Mais uma estrela de brilho maior se apaga no céu luminoso do povo Tupinambá, no sul da Bahia. Dona Domingas Damásio agora pertence ao panteão de lutadores no mundo dos antepassados e encantados, de onde continuará mobilizada junto aos Tupinambá. Ela morreu no dia 5 de agosto, vítima da Covid-19. Guerreira que resistiu a numerosos ataques, foi retirada de seu povo em meio à necropolítica do governo federal, que tem atingido fortemente as “bibliotecas vivas” de coletividades indígenas de todo o país. Também em consequência da Covid-19, em 17 de maio, os Tupinambá já haviam perdido seu Pedro Alcântara, ancião que vivia na localidade do Acuípe do Meio.

Sempre muito presente na luta pela recuperação do território tupinambá, dona Domingas atuava ao lado de seu companheiro, também batalhador, seu Pedro Braz, falecido em maio de 2018. Juntos, eles construíram na região da Sapucaieira, onde viviam em um sítio com membros de sua família extensa, um espaço de mobilização, articulando-se com outras famílias indígenas em defesa dos direitos tupinambá. Dona Domingas vivenciou na infância a toma das terras de sua família. Ela era sobrinha-neta de Marcellino José Alves, que, nas décadas de 1920 e 1930, mobilizou-se junto a outros companheiros para tentar barrar o avanço não indígena no território tupinambá. Após ter sido preso seguidas vezes, em 1937 ele desapareceu.

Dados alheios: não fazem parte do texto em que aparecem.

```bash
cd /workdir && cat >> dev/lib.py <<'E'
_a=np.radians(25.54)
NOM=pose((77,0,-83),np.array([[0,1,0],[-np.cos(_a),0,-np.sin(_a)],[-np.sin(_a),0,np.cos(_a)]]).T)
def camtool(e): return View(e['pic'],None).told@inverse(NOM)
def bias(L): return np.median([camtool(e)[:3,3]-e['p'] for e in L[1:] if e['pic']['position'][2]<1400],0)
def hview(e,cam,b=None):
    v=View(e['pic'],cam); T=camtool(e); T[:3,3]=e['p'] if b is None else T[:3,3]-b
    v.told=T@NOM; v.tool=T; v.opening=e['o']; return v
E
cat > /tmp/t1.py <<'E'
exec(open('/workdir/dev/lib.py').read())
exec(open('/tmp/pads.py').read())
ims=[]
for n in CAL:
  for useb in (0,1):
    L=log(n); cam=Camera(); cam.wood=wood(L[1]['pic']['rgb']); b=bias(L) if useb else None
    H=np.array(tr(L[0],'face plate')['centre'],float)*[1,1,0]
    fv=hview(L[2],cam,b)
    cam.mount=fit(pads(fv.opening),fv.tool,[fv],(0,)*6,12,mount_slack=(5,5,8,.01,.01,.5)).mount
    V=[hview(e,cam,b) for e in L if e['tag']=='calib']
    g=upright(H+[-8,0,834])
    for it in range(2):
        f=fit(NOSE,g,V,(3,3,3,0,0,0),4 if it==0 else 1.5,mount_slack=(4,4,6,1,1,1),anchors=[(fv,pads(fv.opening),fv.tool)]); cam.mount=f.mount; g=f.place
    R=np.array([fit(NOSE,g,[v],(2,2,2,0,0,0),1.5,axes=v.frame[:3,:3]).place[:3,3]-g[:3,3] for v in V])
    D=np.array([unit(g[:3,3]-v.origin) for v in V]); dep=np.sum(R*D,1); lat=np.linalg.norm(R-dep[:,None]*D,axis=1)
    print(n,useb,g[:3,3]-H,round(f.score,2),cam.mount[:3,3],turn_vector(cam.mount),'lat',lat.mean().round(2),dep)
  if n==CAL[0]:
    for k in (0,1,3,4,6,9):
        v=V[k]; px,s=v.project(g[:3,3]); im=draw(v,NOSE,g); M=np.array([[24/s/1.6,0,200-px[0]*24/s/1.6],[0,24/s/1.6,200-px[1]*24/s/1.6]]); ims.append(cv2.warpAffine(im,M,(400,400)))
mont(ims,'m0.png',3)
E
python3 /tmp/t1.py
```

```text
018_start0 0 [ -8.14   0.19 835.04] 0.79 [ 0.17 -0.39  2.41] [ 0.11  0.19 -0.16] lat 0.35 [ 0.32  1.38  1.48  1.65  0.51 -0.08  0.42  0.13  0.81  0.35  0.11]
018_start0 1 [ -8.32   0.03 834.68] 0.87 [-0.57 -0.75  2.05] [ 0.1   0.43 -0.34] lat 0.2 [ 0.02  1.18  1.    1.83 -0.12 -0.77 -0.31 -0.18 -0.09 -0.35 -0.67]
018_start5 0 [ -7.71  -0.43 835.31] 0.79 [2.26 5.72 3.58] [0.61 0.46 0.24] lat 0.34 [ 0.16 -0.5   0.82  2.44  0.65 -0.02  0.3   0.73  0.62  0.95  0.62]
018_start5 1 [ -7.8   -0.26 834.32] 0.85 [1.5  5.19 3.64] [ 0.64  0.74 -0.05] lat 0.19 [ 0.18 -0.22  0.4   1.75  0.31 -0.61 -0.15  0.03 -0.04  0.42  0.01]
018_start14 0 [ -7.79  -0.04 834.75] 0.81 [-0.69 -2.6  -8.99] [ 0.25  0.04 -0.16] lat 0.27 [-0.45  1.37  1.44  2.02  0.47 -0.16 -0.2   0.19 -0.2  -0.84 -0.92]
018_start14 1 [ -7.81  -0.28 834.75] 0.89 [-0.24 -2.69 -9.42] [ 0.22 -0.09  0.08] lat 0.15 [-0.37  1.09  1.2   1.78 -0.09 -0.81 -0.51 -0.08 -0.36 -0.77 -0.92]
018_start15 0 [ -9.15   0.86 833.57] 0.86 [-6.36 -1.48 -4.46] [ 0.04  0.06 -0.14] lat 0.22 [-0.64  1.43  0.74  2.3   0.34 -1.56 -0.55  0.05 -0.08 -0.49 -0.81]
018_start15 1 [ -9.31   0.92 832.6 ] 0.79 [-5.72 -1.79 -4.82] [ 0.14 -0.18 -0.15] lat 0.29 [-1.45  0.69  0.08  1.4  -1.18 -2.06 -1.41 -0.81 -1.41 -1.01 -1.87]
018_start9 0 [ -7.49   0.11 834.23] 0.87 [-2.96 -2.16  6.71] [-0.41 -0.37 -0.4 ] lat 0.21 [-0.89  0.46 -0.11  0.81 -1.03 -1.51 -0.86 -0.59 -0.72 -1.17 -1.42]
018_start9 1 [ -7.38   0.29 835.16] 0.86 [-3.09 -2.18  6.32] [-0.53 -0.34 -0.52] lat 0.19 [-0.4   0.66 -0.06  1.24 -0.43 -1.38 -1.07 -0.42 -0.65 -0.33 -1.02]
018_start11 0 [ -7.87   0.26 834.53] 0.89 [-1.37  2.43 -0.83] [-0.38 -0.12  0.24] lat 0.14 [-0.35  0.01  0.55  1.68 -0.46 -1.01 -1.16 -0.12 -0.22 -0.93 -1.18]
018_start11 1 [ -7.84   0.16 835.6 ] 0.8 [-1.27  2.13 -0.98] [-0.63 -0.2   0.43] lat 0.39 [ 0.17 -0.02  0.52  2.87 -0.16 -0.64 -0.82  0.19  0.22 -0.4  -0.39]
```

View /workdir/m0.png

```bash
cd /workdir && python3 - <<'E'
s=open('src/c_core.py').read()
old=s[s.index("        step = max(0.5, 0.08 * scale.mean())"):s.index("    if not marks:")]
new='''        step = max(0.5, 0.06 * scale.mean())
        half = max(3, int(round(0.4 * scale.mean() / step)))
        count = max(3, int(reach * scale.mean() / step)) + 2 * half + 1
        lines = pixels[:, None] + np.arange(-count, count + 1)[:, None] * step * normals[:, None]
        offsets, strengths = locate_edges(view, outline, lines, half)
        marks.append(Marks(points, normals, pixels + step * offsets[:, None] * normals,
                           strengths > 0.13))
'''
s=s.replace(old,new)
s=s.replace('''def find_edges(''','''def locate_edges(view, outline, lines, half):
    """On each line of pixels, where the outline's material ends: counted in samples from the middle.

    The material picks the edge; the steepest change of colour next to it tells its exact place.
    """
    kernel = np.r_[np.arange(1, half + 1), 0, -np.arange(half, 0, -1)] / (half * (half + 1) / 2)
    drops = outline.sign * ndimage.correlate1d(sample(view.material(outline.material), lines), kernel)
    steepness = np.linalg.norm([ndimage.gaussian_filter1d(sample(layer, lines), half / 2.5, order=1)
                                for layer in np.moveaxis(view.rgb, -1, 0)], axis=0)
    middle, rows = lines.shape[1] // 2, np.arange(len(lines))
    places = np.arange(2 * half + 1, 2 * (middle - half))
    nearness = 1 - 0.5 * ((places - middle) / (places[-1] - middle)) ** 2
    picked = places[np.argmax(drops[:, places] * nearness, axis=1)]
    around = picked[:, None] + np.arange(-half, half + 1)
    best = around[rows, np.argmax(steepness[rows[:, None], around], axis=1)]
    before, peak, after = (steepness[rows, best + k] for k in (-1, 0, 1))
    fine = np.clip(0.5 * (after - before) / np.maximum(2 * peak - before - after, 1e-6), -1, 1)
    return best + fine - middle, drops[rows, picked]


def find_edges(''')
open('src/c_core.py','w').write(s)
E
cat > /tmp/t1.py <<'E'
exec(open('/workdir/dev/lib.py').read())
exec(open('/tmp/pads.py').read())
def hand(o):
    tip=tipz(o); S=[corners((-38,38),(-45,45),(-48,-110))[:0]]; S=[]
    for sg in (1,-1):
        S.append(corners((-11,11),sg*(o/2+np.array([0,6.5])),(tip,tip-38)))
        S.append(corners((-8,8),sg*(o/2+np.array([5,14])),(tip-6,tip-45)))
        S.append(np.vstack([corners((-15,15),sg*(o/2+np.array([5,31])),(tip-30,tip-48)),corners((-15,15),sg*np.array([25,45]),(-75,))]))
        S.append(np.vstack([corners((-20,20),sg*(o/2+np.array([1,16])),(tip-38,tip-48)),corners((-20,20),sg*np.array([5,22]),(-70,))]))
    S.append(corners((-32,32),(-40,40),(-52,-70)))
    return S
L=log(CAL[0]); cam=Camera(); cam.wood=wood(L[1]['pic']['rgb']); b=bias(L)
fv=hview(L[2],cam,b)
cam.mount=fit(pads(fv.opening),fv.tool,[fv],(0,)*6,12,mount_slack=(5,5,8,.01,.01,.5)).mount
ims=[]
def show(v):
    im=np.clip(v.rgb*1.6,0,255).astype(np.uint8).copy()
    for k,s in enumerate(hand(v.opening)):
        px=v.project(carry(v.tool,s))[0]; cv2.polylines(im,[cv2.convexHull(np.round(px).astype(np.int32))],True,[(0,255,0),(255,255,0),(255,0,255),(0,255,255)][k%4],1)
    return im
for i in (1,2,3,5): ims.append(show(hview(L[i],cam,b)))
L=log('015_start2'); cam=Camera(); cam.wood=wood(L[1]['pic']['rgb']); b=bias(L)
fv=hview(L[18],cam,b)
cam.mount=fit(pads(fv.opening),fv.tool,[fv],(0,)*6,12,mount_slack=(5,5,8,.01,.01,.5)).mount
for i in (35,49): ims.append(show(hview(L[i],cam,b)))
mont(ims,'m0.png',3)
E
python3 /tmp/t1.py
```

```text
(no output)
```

No início dos anos 1980, o sítio de dona Domingas e seu Pedro se tornou ponto de referência para as atividades da Pastoral da Criança na região, atraindo parentes para a pesagem das crianças e outros encontros. As ações desenvolvidas ao longo das décadas de 1980 e 1990 junto à Pastoral e a organizações relacionadas à educação popular e a outras frentes de luta por direitos, como veremos adiante, possibilitariam a ativação de uma rede ampliada de parentes.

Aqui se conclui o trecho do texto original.